A quantization of the harmonic analysis on the infinite-dimensional unitary group

Abstract

The present work stemmed from the study of the problem of harmonic analysis on the infinite-dimensional unitary group U(∞). That problem consisted in the decomposition of a certain 4-parameter family of unitary representations, which replace the nonexisting two-sided regular representation (Olshanski [31]). The required decomposition is governed by certain probability measures on an infinite-dimensional space Ω, which is a dual object to U(∞). A way to describe those measures is to convert them into determinantal point processes on the real line; it turned out that their correlation kernels are computable in explicit form — they admit a closed expression in terms of the Gauss hypergeometric function F12 (Borodin and Olshanski [8]).
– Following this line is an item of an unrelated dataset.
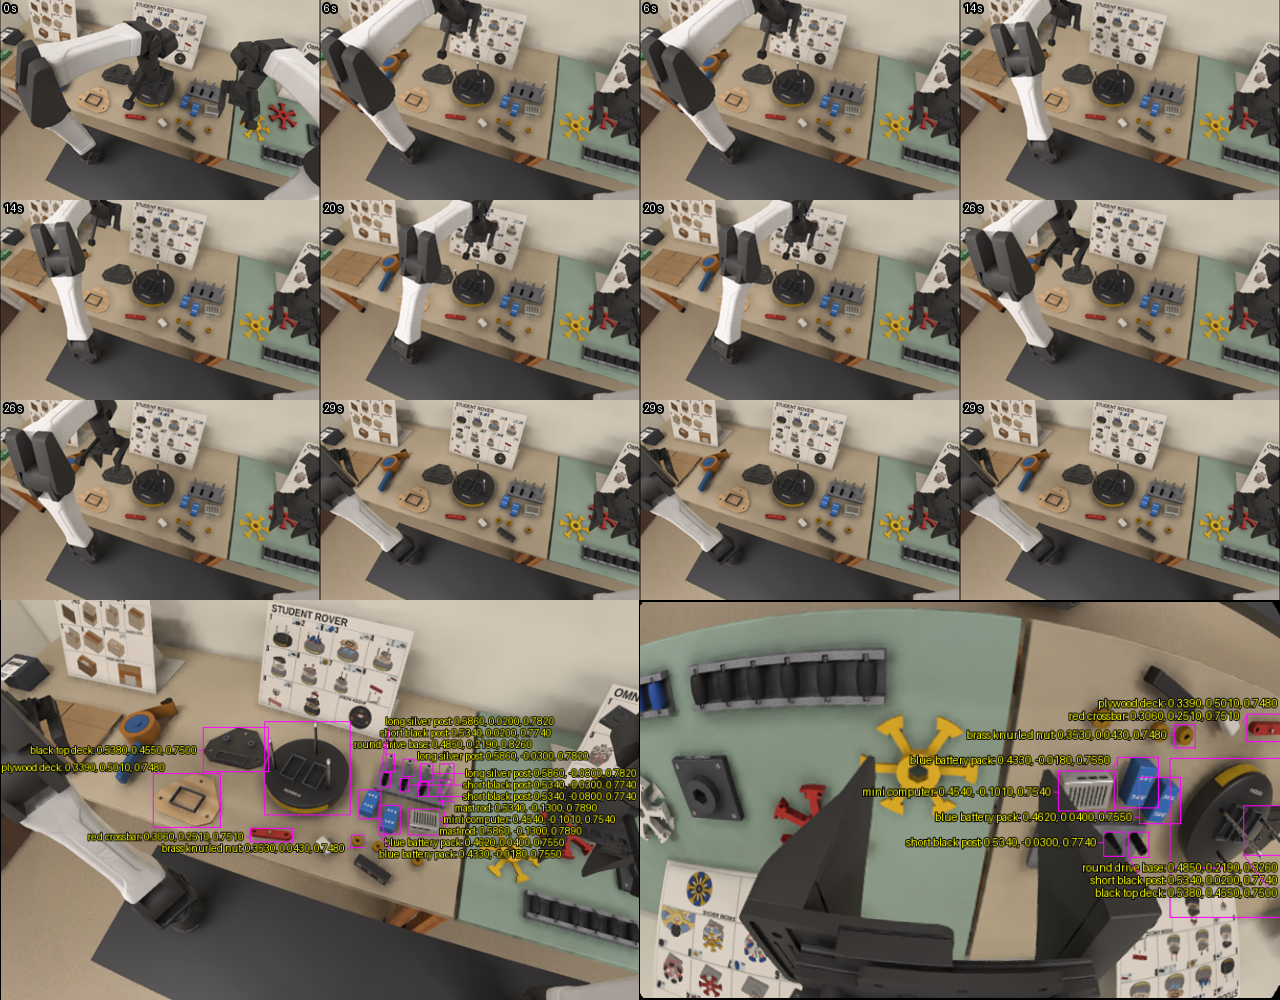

In the present work we describe a (nonevident) q-discretization of the whole construction. This leads us to a new family of determinantal point processes. We reveal its connection with an exotic finite system of q-discrete orthogonal polynomials — the so-called pseudo big q-Jacobi polynomials. The new point processes live on a double q-lattice and we show that their correlation kernels are expressed through the basic hypergeometric function ϕ12. A crucial novel ingredient of our approach is an extended version G of the Gelfand–Tsetlin graph (the conventional graph describes the Gelfand–Tsetlin branching rule for irreducible representations of unitary groups). We find the q-boundary of G, thus extending previously known results (Gorin [17]).